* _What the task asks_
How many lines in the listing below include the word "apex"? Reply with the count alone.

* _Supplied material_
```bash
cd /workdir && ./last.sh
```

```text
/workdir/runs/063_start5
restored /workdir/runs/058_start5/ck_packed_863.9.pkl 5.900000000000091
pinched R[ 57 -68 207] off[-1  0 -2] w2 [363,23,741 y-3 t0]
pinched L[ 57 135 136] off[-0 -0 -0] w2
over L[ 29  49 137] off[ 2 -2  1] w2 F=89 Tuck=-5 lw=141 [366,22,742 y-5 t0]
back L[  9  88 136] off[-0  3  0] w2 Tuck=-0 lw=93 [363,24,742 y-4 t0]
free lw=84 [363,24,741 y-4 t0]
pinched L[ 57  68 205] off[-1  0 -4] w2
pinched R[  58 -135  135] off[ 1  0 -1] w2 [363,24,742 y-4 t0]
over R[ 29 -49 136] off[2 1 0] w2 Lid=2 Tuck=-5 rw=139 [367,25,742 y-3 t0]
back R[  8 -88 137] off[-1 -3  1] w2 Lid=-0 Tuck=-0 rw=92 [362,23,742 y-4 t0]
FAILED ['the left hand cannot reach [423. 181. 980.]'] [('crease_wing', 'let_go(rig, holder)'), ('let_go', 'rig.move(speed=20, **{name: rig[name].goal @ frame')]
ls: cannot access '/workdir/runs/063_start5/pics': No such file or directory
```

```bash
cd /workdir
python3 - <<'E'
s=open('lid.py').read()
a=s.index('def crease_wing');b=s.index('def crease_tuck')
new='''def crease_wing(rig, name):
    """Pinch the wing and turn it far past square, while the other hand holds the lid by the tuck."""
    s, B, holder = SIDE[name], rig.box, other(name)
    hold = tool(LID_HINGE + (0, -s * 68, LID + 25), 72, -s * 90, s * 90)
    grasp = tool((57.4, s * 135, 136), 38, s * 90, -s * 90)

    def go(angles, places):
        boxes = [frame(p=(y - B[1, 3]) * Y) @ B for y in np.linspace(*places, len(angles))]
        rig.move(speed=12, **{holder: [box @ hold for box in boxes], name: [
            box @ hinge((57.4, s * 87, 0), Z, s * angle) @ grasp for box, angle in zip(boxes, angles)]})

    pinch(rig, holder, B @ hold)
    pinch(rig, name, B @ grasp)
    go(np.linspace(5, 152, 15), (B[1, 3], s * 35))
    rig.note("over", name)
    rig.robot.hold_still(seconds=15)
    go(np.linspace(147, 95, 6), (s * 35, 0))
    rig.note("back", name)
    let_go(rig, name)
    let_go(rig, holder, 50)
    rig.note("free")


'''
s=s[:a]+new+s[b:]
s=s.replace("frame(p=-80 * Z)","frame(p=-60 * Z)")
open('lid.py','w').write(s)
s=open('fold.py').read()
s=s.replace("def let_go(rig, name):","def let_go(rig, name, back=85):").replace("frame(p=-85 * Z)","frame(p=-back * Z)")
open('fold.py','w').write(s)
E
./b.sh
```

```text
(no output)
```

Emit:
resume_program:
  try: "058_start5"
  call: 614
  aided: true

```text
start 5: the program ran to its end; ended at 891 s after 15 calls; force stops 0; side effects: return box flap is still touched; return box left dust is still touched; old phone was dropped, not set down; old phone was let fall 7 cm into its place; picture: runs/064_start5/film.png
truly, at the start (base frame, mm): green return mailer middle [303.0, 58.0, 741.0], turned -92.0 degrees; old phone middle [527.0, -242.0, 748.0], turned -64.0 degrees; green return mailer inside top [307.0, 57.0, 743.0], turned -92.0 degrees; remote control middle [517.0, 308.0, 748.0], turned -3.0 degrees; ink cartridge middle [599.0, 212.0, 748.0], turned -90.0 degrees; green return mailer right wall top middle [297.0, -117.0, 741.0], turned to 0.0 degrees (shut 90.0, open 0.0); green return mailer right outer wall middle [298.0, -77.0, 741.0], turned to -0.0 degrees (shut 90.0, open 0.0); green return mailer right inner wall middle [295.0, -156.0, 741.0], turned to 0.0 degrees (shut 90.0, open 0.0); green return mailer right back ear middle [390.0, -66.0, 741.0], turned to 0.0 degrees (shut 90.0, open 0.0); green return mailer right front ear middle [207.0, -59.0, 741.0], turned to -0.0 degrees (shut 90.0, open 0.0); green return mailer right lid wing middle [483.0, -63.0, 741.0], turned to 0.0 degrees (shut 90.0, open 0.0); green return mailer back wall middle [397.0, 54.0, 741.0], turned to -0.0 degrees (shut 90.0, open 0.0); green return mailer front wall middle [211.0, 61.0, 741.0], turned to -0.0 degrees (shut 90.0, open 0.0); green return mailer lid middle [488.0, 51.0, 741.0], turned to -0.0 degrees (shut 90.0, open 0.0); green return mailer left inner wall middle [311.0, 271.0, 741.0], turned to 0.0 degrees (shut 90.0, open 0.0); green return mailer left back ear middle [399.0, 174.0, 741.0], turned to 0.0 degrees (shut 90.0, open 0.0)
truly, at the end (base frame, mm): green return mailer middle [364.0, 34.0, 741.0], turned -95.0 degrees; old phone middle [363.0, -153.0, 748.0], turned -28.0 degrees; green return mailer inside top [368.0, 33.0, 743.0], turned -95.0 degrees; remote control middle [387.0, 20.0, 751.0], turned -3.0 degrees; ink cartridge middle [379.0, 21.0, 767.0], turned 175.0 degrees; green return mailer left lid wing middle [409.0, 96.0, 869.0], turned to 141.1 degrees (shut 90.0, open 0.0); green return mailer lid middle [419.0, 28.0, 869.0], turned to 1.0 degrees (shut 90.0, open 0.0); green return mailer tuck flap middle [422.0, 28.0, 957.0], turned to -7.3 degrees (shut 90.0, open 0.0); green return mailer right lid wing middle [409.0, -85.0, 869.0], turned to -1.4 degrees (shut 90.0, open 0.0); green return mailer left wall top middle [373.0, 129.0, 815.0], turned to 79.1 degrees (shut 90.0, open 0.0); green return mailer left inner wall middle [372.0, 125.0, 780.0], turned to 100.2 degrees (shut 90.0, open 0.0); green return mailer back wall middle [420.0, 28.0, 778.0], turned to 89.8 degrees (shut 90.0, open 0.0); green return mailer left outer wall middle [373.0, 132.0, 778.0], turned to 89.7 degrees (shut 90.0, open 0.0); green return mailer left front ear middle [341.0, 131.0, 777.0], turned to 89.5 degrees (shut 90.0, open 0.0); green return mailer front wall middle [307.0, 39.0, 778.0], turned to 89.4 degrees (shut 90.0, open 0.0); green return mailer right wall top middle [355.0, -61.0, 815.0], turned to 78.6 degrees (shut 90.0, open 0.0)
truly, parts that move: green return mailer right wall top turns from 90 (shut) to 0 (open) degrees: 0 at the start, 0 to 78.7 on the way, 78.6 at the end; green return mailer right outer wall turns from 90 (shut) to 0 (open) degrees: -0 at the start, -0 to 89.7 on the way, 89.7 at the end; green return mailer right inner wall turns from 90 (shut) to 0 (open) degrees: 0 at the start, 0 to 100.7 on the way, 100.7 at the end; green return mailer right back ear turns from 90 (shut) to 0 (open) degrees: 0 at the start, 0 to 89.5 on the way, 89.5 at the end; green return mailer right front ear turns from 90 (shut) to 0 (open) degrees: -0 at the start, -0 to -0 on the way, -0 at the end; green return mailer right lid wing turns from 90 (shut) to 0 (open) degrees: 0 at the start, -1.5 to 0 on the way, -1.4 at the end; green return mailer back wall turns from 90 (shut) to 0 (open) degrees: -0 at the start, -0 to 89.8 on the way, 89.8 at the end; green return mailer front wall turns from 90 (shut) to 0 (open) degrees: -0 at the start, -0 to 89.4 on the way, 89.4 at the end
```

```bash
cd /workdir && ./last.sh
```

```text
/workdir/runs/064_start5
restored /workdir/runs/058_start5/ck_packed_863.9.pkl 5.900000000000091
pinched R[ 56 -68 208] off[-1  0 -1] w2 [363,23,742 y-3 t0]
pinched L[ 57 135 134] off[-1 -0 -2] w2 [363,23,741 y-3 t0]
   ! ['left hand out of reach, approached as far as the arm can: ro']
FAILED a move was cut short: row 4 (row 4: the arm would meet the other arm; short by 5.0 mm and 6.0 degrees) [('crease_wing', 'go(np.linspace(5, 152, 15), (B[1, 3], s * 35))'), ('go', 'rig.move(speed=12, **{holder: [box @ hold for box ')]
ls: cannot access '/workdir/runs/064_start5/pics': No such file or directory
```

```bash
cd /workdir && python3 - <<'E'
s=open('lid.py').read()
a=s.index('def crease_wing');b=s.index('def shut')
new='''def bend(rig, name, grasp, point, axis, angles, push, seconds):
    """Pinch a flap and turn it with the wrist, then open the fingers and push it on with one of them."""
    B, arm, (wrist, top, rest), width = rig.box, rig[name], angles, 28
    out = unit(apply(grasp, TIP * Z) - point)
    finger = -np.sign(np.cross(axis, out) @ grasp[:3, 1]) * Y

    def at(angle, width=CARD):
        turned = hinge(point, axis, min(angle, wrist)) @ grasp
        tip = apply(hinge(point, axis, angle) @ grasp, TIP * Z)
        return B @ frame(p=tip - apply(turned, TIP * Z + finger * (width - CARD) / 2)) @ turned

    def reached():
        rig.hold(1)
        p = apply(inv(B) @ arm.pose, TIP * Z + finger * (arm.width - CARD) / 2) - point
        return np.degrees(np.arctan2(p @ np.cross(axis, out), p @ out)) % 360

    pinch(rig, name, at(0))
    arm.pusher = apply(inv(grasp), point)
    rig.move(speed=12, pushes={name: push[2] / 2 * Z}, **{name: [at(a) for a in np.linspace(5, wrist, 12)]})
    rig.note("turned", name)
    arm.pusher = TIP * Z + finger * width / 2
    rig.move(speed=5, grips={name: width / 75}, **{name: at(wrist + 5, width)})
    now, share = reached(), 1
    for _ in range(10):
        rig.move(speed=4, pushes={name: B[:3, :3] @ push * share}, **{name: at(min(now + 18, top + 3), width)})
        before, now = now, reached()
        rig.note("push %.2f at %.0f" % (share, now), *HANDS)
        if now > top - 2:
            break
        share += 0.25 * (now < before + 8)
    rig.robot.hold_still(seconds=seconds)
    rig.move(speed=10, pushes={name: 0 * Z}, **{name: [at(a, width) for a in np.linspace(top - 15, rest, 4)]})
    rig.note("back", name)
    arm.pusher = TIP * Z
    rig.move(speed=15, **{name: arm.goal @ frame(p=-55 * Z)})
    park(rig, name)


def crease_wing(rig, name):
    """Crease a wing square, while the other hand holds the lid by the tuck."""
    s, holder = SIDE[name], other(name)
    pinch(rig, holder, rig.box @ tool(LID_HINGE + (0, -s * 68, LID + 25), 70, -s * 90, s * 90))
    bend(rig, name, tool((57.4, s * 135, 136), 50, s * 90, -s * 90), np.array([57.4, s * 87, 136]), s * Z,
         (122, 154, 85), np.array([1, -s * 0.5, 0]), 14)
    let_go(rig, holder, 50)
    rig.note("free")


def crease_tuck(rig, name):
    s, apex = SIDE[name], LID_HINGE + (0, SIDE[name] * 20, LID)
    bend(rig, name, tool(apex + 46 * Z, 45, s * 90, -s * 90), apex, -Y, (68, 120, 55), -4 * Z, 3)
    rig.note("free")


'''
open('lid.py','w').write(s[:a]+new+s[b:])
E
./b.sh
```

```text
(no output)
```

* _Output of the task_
2